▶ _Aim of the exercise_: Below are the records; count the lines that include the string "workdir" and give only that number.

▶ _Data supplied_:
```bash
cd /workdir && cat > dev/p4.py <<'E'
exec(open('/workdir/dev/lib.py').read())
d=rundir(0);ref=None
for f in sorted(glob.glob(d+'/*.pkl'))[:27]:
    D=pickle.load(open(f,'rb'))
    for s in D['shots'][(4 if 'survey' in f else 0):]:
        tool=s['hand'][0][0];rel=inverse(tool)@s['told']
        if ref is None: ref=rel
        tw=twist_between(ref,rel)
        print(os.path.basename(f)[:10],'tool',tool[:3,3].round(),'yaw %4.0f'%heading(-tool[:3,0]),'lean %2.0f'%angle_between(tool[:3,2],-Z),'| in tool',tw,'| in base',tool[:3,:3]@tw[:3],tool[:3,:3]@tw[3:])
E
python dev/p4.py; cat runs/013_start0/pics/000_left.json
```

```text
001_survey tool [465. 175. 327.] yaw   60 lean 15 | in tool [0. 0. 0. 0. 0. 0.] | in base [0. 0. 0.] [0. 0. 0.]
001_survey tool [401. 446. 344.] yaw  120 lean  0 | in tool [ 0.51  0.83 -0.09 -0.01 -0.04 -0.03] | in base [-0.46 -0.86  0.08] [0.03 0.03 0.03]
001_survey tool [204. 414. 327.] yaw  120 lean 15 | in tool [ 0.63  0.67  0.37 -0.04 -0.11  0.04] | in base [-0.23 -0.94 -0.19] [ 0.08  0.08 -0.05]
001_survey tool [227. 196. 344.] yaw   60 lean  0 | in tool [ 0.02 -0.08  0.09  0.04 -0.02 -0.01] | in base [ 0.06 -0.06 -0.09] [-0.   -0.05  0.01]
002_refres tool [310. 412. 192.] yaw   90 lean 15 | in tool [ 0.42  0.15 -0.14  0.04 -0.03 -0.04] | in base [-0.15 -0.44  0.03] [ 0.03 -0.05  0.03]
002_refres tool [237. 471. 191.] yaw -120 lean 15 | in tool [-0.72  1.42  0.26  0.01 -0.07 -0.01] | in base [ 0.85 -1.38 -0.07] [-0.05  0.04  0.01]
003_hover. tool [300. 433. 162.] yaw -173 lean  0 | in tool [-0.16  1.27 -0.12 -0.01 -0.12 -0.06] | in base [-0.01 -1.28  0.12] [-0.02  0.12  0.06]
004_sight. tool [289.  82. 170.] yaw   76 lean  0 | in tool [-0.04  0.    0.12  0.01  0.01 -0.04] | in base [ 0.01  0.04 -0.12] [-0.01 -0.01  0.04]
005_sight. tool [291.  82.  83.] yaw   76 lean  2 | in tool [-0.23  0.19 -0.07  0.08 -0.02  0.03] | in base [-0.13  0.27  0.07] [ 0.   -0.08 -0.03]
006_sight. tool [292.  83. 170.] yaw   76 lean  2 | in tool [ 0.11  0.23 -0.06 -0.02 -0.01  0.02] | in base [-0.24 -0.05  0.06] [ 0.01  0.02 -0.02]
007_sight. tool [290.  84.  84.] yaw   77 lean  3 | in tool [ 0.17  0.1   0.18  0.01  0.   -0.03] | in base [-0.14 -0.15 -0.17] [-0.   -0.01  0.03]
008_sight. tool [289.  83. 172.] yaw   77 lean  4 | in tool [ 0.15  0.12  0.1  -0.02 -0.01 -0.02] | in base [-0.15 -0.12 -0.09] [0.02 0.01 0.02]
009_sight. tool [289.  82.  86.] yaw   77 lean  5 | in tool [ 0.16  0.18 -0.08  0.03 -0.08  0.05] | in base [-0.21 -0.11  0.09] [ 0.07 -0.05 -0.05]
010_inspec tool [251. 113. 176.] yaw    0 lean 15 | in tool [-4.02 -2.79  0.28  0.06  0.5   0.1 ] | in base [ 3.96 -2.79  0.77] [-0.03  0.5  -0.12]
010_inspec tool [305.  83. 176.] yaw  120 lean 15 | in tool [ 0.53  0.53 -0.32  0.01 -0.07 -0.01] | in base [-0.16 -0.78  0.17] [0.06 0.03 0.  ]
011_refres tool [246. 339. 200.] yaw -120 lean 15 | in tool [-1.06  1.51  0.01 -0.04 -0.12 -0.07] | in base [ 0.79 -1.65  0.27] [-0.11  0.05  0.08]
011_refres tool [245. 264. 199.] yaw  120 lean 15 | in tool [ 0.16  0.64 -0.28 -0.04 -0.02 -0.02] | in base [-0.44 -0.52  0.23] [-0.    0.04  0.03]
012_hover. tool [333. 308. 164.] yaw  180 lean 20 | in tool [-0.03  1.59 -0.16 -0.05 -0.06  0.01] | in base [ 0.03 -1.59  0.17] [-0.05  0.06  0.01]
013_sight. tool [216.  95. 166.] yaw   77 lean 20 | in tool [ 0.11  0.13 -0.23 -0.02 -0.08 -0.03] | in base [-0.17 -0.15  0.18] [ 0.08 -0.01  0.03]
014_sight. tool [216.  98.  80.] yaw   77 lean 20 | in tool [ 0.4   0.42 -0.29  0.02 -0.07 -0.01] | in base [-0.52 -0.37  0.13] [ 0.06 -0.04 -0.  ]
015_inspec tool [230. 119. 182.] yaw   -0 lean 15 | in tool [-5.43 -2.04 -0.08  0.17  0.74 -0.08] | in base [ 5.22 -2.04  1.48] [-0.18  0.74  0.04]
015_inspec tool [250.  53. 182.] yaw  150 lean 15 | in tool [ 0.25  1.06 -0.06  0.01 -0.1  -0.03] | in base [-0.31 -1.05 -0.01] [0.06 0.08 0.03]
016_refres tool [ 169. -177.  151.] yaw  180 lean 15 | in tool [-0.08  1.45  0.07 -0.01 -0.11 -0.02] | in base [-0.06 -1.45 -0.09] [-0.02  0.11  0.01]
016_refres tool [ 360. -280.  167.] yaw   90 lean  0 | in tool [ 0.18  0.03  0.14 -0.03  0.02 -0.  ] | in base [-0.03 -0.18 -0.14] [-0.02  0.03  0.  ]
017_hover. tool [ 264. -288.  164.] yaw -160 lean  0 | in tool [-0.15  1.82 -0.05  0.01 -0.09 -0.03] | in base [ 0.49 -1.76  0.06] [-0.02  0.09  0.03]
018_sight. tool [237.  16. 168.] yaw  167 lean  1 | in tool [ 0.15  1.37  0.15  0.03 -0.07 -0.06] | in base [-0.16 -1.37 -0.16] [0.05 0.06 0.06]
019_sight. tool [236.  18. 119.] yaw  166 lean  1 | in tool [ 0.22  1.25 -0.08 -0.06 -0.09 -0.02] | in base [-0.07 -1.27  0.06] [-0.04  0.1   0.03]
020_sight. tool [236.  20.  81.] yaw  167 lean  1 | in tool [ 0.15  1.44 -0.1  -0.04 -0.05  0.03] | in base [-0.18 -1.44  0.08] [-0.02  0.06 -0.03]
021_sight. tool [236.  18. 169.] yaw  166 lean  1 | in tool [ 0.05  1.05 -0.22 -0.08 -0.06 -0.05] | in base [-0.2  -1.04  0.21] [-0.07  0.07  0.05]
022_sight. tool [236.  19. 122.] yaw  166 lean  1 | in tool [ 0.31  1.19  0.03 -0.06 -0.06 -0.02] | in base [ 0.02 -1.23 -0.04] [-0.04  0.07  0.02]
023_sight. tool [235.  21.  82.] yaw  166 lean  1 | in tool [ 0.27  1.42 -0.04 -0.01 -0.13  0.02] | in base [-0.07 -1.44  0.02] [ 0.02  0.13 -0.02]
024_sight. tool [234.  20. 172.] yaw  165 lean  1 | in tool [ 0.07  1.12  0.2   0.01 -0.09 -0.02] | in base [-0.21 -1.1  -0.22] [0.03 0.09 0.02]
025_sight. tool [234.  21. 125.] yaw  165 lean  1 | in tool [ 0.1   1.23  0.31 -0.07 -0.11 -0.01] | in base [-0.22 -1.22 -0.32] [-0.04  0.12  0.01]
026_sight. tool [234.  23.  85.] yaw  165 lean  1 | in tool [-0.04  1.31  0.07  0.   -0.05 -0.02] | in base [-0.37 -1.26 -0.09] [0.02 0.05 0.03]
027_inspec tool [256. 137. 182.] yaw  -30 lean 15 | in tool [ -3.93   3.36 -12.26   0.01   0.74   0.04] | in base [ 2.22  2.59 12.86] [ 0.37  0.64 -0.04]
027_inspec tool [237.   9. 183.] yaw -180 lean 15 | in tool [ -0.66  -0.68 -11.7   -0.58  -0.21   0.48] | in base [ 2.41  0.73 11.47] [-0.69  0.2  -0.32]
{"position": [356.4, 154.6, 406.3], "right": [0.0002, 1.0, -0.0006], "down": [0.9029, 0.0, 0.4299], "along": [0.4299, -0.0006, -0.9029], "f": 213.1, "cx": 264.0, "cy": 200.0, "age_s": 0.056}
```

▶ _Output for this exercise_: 2